Today’s post combines two of my all-time favorite topics, accounting for income taxes under ASC 740 and investment companies (ASC 946). You might already be wondering, wait a minute, aren’t investment companies, or funds, exempt from taxation? Don’t they effectively operate as pass-through entities, passing the tax burden on to the investor in the fund? The answer is generally yes, but that doesn’t excuse them from considering certain parts of the accounting guidance for income taxes. This post explores the income tax considerations for investment companies.

Example: Income tax considerations for investment companies

Let’s take a look at an example to illustrate the point of the post:

Incognito Ltd. is an investment company domiciled in Caymuda, a small island nation with certain tax advantages for companies and wealthy investors on the mainland. Incognito is a subsidiary of Wall Street Financial Corp., a diverse financial services provider. Thurston Howell, CFO of Wall Street, sends a request to Incognito for supporting documentation of its 2021 assessment for uncertainty in income tax positions. Skipper Gilligan, the administrator, investment manager, transfer agent (and janitor as he is the only employee at Incognito), replies to Mr. Howell with a one-line email, “Incognito Ltd. is a tax-exempt entity and therefore does not have any current (or deferred) tax obligations, and ASC 740 is therefore not relevant to our entity.” Upon receiving the email from Mr. Gilligan, Mr. Howell provides this documentation to the auditors.

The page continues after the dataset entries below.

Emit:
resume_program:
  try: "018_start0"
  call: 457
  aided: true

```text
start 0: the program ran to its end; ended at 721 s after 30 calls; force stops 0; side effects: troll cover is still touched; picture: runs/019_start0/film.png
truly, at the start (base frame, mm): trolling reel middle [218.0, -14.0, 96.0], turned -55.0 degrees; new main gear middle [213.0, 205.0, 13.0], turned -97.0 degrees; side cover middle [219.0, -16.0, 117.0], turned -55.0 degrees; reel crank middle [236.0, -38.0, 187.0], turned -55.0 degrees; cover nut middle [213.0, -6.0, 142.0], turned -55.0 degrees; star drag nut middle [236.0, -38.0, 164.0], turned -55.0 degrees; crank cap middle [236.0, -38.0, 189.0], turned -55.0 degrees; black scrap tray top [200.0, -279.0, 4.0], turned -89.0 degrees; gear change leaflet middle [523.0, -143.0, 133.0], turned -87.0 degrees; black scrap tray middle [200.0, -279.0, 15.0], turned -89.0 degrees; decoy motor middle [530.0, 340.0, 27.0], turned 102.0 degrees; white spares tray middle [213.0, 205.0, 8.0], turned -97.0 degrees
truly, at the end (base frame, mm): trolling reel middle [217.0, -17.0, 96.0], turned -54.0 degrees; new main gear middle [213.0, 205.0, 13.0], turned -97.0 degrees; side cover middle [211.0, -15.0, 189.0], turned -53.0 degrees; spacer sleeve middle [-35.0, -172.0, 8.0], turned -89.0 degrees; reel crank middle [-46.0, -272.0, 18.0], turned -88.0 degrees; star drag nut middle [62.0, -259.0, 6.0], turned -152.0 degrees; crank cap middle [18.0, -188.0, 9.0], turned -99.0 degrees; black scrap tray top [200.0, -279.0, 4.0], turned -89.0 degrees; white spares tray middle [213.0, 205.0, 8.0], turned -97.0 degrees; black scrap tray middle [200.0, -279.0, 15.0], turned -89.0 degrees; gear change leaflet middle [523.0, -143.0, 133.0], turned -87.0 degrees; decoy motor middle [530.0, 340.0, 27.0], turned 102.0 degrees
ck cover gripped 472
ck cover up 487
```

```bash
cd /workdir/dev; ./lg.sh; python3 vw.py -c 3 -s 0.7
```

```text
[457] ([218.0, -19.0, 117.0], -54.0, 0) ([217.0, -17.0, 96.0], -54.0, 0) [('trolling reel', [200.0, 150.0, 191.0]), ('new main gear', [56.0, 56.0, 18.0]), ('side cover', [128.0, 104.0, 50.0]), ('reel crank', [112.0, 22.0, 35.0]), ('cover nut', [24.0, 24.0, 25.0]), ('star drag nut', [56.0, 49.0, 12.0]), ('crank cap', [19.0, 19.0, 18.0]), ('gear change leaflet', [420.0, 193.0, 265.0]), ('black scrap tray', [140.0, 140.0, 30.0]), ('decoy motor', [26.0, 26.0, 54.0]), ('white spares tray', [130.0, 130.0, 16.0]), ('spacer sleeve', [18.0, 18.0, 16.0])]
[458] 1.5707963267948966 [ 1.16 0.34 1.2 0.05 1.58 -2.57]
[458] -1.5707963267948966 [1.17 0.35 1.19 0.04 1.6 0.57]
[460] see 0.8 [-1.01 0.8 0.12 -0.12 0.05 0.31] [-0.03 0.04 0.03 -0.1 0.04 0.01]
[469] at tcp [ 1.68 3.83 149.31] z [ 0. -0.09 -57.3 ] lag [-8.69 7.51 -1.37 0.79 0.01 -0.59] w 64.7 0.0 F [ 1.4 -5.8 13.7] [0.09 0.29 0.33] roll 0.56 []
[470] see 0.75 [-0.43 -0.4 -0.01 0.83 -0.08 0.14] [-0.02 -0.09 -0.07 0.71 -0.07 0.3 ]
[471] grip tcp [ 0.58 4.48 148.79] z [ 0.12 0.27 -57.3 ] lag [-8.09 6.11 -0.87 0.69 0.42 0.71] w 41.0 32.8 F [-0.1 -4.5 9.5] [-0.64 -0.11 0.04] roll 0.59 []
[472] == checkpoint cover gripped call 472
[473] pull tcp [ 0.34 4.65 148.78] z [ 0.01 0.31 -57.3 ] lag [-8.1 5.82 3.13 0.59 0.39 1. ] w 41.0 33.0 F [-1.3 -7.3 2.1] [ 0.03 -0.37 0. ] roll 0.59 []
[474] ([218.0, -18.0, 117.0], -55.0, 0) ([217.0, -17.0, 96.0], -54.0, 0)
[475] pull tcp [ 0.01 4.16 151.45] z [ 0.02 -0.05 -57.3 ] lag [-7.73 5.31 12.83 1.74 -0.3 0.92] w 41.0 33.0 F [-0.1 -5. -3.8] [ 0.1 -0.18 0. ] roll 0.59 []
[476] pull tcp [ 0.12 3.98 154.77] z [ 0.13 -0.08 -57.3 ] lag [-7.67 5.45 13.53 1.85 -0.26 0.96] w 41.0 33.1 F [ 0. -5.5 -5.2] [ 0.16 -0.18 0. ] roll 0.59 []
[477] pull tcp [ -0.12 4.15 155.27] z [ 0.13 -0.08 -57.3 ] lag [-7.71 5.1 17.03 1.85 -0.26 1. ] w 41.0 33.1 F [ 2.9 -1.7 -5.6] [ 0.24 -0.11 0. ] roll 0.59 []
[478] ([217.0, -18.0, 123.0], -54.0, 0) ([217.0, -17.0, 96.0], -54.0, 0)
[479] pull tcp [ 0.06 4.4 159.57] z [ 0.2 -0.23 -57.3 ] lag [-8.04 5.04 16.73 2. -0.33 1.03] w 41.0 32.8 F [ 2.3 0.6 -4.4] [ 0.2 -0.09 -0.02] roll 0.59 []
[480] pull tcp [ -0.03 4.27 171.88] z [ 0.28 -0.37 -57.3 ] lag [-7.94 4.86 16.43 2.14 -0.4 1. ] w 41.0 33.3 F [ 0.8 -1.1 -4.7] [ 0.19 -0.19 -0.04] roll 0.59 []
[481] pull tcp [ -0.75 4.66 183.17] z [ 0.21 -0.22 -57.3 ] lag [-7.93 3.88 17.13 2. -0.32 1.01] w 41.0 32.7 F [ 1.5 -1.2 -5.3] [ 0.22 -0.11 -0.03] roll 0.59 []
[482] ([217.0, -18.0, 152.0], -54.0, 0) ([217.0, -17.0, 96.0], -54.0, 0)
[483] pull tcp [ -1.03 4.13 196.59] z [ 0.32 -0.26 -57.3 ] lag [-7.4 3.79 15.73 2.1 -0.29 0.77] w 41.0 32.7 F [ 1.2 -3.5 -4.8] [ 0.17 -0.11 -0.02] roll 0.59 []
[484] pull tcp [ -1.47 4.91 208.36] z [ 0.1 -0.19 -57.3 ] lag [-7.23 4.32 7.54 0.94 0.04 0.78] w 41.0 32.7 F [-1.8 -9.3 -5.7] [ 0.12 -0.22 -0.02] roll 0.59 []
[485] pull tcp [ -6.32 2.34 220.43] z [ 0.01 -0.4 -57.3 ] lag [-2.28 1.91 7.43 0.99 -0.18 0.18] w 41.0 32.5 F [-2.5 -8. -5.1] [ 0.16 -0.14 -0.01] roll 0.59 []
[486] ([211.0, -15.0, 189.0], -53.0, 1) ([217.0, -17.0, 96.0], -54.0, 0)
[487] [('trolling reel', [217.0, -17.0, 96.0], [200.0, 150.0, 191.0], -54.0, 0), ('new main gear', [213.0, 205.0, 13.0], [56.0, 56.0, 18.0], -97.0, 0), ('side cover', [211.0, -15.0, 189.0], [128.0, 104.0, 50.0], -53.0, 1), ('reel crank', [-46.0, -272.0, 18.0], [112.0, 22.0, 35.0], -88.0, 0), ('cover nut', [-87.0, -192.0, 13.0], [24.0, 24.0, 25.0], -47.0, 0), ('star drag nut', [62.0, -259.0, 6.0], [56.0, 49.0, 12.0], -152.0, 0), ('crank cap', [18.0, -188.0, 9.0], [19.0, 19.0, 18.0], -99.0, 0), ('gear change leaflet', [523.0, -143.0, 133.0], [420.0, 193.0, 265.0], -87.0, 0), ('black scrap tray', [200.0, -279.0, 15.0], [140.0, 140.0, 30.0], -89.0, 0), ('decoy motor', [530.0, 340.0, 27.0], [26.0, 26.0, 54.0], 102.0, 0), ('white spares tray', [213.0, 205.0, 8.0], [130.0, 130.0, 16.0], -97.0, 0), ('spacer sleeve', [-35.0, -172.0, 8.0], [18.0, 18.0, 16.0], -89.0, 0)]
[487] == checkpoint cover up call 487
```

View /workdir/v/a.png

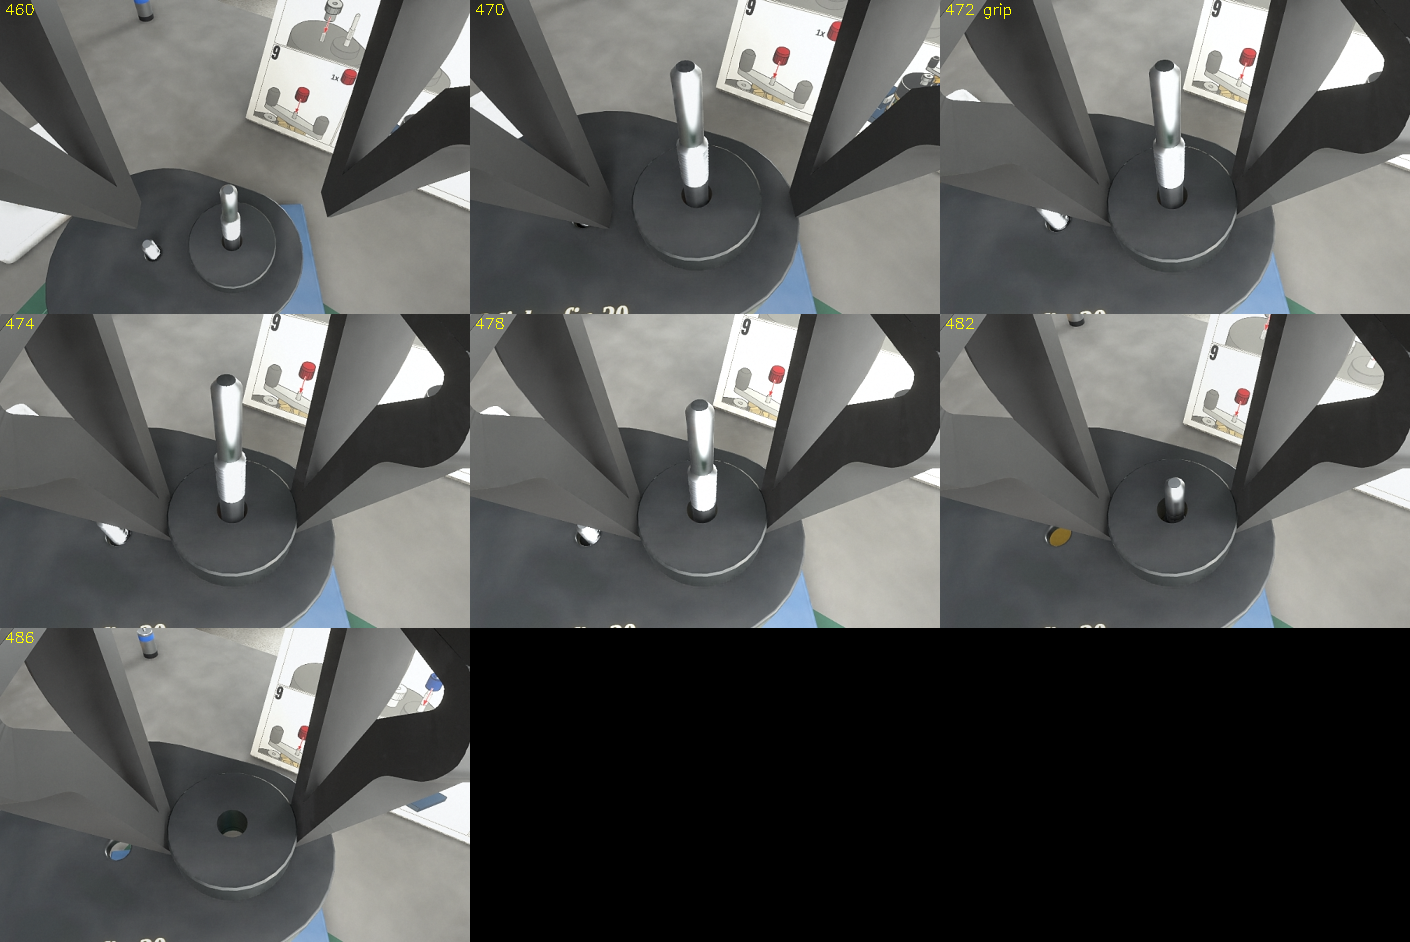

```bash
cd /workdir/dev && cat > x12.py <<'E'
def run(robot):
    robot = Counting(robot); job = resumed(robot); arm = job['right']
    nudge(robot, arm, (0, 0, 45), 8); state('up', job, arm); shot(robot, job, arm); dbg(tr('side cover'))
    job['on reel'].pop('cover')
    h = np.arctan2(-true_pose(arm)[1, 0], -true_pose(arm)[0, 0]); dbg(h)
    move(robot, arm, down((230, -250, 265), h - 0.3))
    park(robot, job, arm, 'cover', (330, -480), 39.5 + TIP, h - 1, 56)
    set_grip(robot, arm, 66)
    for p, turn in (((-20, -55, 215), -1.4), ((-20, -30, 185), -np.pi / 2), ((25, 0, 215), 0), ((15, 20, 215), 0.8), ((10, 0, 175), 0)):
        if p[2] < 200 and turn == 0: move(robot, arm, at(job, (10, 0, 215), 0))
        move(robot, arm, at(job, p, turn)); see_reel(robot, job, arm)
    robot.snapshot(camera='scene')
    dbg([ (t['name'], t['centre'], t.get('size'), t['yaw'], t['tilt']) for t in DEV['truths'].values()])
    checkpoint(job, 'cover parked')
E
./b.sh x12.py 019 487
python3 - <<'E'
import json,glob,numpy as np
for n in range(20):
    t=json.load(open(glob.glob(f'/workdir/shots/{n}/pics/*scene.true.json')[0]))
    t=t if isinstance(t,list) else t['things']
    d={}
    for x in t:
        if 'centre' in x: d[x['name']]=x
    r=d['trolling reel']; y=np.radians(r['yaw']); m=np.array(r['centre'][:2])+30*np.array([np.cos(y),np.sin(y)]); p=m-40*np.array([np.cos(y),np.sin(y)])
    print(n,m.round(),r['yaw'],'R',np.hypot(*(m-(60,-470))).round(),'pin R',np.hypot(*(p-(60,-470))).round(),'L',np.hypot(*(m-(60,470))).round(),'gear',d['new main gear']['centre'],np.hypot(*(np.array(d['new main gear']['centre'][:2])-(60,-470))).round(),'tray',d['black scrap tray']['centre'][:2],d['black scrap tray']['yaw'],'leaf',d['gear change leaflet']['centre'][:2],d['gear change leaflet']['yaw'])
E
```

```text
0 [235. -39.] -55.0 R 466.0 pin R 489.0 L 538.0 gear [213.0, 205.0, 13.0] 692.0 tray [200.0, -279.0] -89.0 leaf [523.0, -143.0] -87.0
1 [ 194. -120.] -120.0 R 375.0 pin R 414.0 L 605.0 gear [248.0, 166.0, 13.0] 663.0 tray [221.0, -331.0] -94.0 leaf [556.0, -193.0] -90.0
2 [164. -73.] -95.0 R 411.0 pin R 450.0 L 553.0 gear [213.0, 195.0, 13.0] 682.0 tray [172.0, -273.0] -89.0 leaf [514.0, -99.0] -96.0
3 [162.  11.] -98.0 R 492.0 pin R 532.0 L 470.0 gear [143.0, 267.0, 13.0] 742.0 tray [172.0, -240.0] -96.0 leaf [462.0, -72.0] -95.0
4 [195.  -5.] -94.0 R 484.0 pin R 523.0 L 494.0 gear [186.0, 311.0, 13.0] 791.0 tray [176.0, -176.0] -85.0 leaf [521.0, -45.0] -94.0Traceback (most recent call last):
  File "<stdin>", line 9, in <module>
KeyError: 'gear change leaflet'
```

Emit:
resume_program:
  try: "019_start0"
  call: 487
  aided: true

Assume that you are the auditor of Wall Street Financial. Do you have any concerns with the entity’s (and its subsidiary’s) compliance with the guidance on accounting for income taxes under ASC 740? You can assume that Incognito meets the definition of an investment company under ASC 946.

Debrief: Income tax considerations for investment companies

The answer is that Incognito is not exempt from all the guidance related to income taxes under ASC Topic 740. If it truly qualifies as a tax-exempt entity under the relevant tax code, then it won’t have any tax obligations. However, qualifying as a tax-exempt entity isn’t always easy and there are lots of rules about qualifying for, and then maintaining, a tax-exempt status. That is certainly true in the United States for all kinds of tax-exempt, or pass-through entities, such as LLCs, LLPs, LPs, S-Corporations, etc., and we will assume the same is true in Caymuda. This brings us to the issue of uncertain tax positions.

Uncertain tax positions

Asserting that an entity qualifies for tax-exempt status is a tax position, which is defined in ASC 740 as:

A position in a previously filed tax return or a position expected to be taken in a future tax return that is reflected in measuring current or deferred income tax assets and liabilities for interim or annual periods. A tax position can result in a permanent reduction of income taxes payable, a deferral of income taxes otherwise currently payable to future years, or a change in the expected realizability of deferred tax assets. The term tax position also encompasses, but is not limited to:

  • A decision not to file a tax return
  • An allocation or a shift of income between jurisdictions
  • The characterization of income or a decision to exclude reporting taxable income in a tax return
  • A decision to classify a transaction, entity, or other position in a tax return as tax exempt
  • An entity’s status, including its status as a pass-through entity or a tax-exempt not-for-profit entity

Tax positions, and the uncertainty around them, must be evaluated using a more-likely-than-not threshold under ASC 740. This guidance focuses on how transactions will be treated under the tax law and whether positions taken on tax returns should be reflected in financial statements. It applies to all tax positions accounted for under ASC 740, therefore, Incognito’s claim that it qualifies as “tax-exempt” must be evaluated.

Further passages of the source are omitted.